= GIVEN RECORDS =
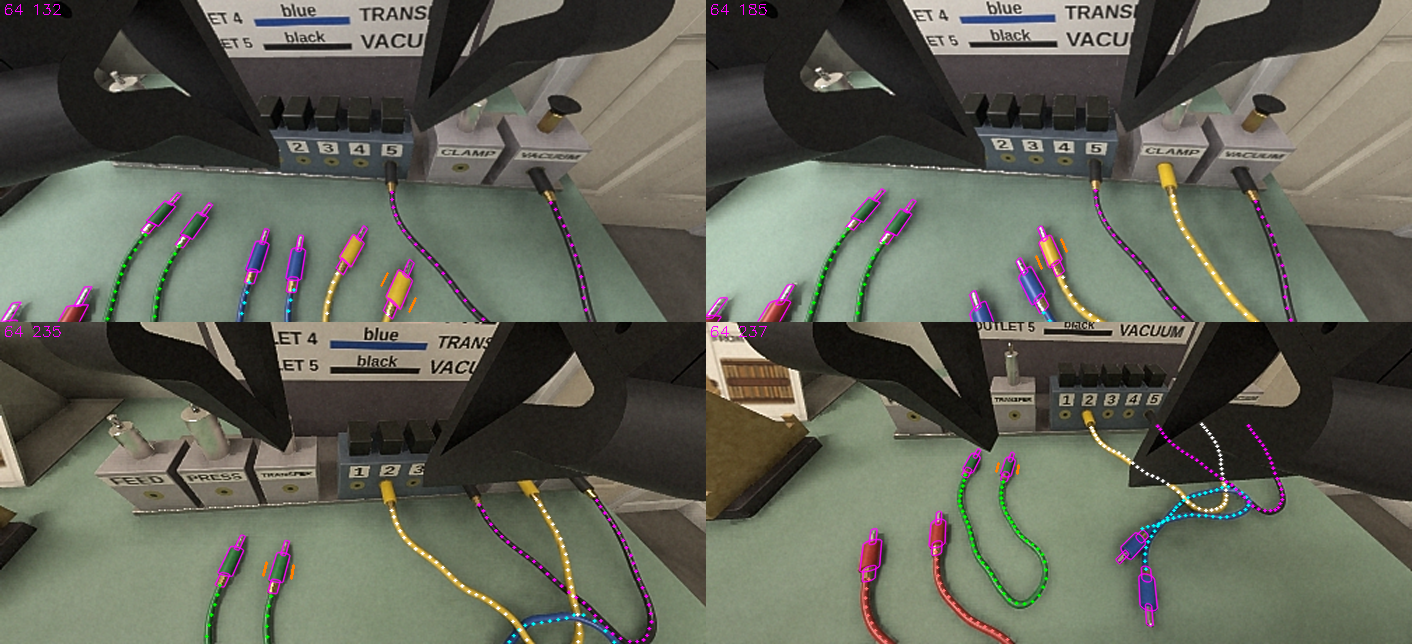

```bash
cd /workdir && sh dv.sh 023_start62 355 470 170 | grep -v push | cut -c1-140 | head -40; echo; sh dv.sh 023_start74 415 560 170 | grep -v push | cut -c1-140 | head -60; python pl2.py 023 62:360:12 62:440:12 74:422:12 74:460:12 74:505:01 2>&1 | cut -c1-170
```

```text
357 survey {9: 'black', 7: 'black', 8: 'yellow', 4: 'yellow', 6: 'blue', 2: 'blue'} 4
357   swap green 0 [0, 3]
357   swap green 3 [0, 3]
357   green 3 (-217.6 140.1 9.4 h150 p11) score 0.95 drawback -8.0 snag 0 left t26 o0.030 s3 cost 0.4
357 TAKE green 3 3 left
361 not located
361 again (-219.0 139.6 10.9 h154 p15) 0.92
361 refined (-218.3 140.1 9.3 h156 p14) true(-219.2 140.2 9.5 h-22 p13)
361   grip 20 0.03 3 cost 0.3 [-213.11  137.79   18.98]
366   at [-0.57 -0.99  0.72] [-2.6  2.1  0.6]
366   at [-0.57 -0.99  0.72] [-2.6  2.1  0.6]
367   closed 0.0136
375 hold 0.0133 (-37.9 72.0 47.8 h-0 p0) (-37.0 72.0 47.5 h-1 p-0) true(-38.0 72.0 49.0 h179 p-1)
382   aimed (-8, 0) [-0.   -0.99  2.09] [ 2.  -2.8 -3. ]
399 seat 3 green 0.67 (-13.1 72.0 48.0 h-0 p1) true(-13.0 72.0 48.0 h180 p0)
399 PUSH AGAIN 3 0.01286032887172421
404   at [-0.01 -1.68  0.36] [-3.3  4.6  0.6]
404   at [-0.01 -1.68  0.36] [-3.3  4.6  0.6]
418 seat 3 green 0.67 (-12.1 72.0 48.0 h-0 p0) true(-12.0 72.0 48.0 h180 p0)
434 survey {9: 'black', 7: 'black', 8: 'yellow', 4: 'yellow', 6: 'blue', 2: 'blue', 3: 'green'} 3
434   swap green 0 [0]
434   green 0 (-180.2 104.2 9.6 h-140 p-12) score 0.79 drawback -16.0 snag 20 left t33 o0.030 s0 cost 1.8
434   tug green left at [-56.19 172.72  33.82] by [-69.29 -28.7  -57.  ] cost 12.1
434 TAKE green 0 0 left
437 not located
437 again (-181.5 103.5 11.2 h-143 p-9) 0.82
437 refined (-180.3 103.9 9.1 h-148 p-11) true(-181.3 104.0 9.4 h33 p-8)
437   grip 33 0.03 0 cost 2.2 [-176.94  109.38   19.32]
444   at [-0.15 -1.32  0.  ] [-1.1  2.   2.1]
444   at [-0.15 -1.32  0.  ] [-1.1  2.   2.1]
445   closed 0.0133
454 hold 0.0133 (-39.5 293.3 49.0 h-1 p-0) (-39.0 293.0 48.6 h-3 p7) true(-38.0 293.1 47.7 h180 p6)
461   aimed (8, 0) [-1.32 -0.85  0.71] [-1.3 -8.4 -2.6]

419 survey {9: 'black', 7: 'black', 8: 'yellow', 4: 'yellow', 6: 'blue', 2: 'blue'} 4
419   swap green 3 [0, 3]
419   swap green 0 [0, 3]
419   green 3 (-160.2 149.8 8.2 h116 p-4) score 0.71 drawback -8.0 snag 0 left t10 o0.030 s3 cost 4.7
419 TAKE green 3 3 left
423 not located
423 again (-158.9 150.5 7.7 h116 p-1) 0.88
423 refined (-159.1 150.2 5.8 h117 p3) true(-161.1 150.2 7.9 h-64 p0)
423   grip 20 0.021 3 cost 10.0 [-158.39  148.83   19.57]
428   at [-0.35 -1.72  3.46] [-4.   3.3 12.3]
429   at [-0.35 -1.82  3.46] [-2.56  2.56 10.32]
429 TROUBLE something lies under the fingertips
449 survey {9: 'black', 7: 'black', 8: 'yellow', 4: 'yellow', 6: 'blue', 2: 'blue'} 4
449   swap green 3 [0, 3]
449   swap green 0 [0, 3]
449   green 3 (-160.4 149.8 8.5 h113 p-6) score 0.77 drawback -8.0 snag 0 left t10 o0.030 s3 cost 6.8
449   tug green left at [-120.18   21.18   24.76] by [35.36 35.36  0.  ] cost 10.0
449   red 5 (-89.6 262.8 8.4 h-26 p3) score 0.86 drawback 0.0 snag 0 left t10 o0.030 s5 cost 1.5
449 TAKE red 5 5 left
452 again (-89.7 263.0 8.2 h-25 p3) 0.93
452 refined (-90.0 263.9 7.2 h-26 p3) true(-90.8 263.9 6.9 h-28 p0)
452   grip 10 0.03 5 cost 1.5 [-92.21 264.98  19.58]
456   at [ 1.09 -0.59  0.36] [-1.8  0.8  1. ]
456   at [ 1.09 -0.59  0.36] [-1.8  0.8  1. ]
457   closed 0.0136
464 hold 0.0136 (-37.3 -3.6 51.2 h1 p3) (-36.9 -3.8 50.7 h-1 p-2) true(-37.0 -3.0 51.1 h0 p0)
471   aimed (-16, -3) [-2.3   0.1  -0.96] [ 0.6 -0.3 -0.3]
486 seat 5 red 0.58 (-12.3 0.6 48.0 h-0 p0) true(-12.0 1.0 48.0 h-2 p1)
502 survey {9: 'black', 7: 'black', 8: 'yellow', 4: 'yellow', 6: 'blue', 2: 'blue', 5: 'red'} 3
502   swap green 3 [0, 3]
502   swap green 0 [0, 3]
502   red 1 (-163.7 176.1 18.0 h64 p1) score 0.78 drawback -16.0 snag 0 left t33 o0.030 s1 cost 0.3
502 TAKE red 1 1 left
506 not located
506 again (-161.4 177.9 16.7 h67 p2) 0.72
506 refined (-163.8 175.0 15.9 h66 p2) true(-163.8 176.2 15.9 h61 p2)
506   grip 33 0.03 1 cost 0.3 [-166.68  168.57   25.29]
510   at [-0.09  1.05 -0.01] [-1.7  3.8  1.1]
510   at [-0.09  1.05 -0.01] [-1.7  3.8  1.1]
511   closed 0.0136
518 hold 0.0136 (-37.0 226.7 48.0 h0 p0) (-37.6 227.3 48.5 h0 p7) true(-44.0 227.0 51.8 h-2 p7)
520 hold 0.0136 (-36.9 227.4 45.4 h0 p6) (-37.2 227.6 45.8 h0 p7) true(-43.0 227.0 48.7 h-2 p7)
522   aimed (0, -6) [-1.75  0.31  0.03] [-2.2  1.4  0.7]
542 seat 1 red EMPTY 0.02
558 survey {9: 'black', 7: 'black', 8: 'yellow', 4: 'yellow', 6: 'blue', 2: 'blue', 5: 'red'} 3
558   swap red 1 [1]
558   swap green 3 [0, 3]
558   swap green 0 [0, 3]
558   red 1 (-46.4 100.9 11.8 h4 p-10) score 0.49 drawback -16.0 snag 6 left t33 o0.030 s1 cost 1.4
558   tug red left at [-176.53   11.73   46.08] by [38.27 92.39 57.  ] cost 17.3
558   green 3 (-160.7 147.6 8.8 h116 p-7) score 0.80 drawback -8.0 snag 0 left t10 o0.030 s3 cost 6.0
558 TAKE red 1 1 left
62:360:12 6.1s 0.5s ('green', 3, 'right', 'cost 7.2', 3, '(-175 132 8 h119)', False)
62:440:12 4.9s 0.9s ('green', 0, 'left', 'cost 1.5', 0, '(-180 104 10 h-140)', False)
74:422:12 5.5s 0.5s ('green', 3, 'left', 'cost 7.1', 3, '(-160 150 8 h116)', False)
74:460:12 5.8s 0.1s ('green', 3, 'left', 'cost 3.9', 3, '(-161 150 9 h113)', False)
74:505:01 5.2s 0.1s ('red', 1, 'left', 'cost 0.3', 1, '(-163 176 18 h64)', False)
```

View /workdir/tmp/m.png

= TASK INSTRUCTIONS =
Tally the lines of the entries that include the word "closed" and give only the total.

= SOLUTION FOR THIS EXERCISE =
4